Nesse sentido, Fabiana Fontes revela que cada paciente pode ter uma análise mais minuciosa do corpo, o que indica que o IMC não deve ser sempre o único fator em pauta.

"No consultório, por exemplo, eu utilizo a bioimpedância, que é um método que avalia separado a porcentagem de gordura, massa muscular, água corporal e peso.
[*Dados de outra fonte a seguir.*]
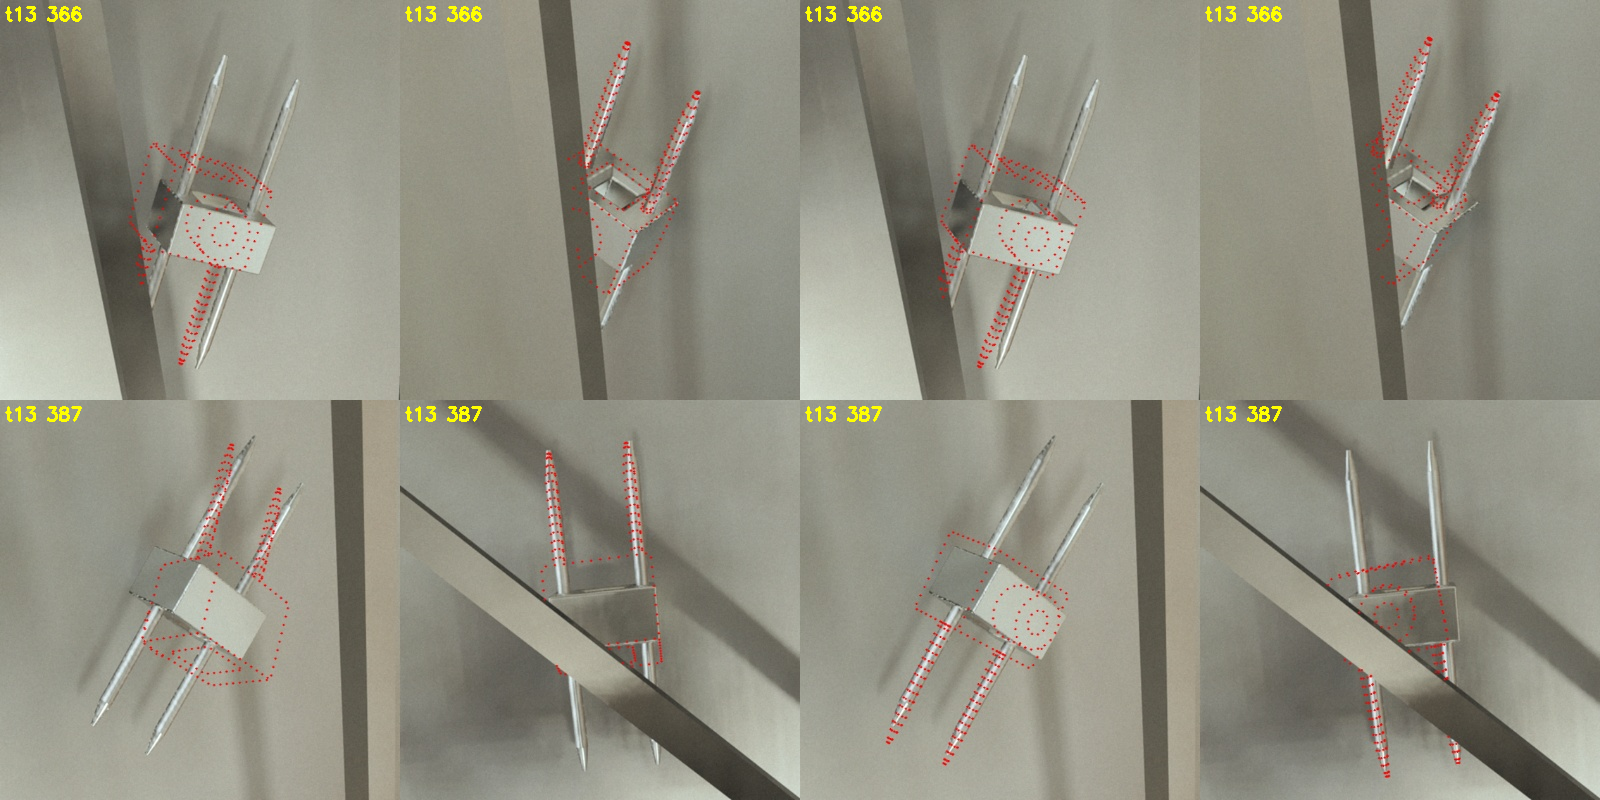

Dessa forma, consigo ter um diagnóstico mais preciso para determinados grupos de população", reforça a especialista. 

Ele é seguro?

Já segundo a médica endocrinologista Ana Flavia Torquato, a medida do IMC pode ser vista com maior frequência a nível populacional.

"Nesses casos o valor se correlaciona bem com a quantidade de gordura corpórea, e um aumento a partir de 25, que é a faixa do sobrepeso, já tem implicações para a saúde e redução de sobrevida; essa redução de sobrevida se acentua quanto mais alto é o índice, mostrando que há sim uma importância em calcular seu valor. No entanto, só o IMC é um índice simplificado, pois em um determinado indivíduo ele não consegue determinar a quantidade ou percentual de gordura, nem onde a gordura está localizada; esses dois parâmetros são muito importantes para definir o prognóstico e risco de doenças".